みせ

「本当にあった。酔っ払いの戯れ言じゃなかったのか」

 電車を降りて二分ほど。お世辞にも栄えているとは言いがたい寂れた駅の近くに、その店はあった。都内から一本で来れる……と言えば聞こえはいいけれど、実際は、乗っている人を根こそぎふるい落とした、くだり電車の終着だ。

 スマホのメモを頼りに行き着いた、細い路地の入り口。一見すると空き家としか思えない建物が、ぽつん、とたたずんでいる。一応、店……そう、店らしいのだけれど、看板もなければ、人気ひとけもない、古ぼけた店だ。何の変哲もない木造平屋。知らなければ、意識の内側に入り込むことすらなく、ただの背景として通り過ぎるだけだろう。だけど……。

 私は二歩下がって、その店の全景を視界に納める。なぜだろう、特徴らしい特徴はないはずなのに、一度意識してしまうと、なぜだか目が離せなくなってしまう。言葉にするのは難しいけれど……言うなれば、そう、特徴がないのが特徴、とでも言うべきか。わざとそうして周囲に溶け込み、意図して意識の外に逃れようとしているかのような、そんな気がした。

 ざわざわと、焦りが心を撫でる。

 次の瞬間にでも、溶けてなくなってしまうのではないか。

 ……気づけば、腕が伸びていた。そのままに、ドアノブへと手をかける。力を入れて捻ると、キィ、という音がして、すんなり開いた。見た目どおり、少しばかり頼りない扉だ。ちょっと勢いよくぶつかったら、そのまま破れてしまいそうなもろさがある。

「すみませーん……」

 薄暗い店内に首を突っ込み、見渡しながら声をいた。信じられないが、これでしっかりとあかりはついている。
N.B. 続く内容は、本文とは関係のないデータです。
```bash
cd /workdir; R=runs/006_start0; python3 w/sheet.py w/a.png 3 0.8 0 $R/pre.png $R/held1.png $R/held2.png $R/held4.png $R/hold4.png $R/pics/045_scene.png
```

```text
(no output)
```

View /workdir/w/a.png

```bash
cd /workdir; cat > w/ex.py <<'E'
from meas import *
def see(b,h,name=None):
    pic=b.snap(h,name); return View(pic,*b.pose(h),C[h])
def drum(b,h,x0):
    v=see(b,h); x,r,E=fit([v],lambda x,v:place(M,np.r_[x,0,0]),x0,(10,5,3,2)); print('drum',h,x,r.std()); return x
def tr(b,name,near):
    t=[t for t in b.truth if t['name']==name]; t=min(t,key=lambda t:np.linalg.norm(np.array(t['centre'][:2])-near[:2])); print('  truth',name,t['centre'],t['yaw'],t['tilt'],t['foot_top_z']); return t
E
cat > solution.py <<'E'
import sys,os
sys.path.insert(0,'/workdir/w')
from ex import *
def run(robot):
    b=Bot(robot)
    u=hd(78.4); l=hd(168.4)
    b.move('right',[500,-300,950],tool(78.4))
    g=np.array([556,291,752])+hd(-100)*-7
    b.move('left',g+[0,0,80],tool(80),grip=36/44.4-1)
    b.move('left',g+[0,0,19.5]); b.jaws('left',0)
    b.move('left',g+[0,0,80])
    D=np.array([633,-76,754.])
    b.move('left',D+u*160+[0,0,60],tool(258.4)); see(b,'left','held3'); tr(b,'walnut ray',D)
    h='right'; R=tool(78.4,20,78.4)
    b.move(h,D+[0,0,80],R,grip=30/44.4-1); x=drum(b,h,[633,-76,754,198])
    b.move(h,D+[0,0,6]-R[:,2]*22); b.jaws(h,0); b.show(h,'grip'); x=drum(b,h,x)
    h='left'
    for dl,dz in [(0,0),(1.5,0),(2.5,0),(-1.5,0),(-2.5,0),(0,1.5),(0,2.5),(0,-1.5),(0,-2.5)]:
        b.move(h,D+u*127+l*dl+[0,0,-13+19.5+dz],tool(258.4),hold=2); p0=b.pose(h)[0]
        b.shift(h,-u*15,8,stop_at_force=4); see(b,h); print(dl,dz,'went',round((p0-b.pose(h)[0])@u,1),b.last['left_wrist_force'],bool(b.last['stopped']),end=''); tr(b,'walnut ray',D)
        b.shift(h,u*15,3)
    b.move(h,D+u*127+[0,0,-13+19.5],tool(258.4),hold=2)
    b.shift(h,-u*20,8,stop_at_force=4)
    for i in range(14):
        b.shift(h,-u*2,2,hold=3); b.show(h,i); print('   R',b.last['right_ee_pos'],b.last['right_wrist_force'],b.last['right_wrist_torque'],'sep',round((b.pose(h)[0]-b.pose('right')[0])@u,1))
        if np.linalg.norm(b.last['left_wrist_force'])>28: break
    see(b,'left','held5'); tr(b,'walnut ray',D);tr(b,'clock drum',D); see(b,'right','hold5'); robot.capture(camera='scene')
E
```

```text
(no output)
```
天井からいくつもぶら下がっている電球が、棚や床、舞うほこりまでもを浮かび上がらせているのに、どうにもぼやけた印象を拭えない。顔のすぐそばにも電球があって、熱を感じないから白熱電球というわけでもないだろうに、こんなに主張しないLEDなどあるのだろうか。笠すらない、丸裸の直接照明なのに、間接照明に照らされている気分だ。

「ごめんくださーい……失礼しますねー……」

 なんにせよ、灯りがついているのであれば人はいるのであろうと、意を決して店内に全身を入れてみた。ぼんやりとした光に飛び込んだ途端、なんだか、自分もぼんやりしてしまった気持ちになる。現実なのに、映画のよう。もしくは、夢の中にいるようだ。一向に誰からも返事はないし、本当に何か、幻にでも迷い込んだのではないかという気がしてきた。思わず振り返る。しかしきちんと扉はあった。当たり前だ、なくなったら困る。けれど、そんな当たり前が、心を少し強くした。そもそも、そんなに広い店内でもない。であればこそ、そろそろこの店の主人を見つけられそうなものだったが、しかし、奥まで見渡しても、そんな姿は影もなかった。

 ちょっと野暮用で外出中? 鍵もかけずに?

 油断すると、不安と謎が隙間に忍び込み、心がくじけそうになってくる。一刻も早く出るべき、いや、入ってはいけなかったのではないか。そんな気になる。だが、今日の目的は取材だ。友人から、この終着駅に何だかよく分からない店があると聞いてやってきたのだ。せめてなんの店なのかを解明しないことには、帰るに帰れない。

 ……大丈夫、だよね? 不法侵入とか、言われないよね?

 こういうとき、つくづく自分は小心者だと実感する。趣味と副業で始めた隠れ家紹介ブログが発展し、こんなジャーナリストもどきをやっているが、本来はガンガンいけるタイプでもないのだ。外交的で積極的なら、こっそり個人でブログなんて始めたりしない。最初はただ単に、自分が行ったお店の感想を書いていただけなのだ。それが思いのほか読まれて、調子に乗って仕事から逃げて、今がある。

「誰かいませんかねー……いませんねー……」

 最後の抵抗とばかりに声を張り上げたが、尻つぼみになって棚の奥へと消えた。そう、棚の奥だ。店内を見回せば、四方の壁が、扉や窓などを除いて、すべて棚になっている。天井まで高くそびえる商品棚。そこに、本やら木箱やら謎の人形やら、ずらりと陳列されていた。いや、これは陳列というより、とりあえず押し込んだというべきか。はたまた、隙間を闇雲に埋めたというべきか。商品に統一性がないどころか値札すらないので、もしかすると店というのは嘘で、単なる物置か倉庫なのではないかという気がしてくる。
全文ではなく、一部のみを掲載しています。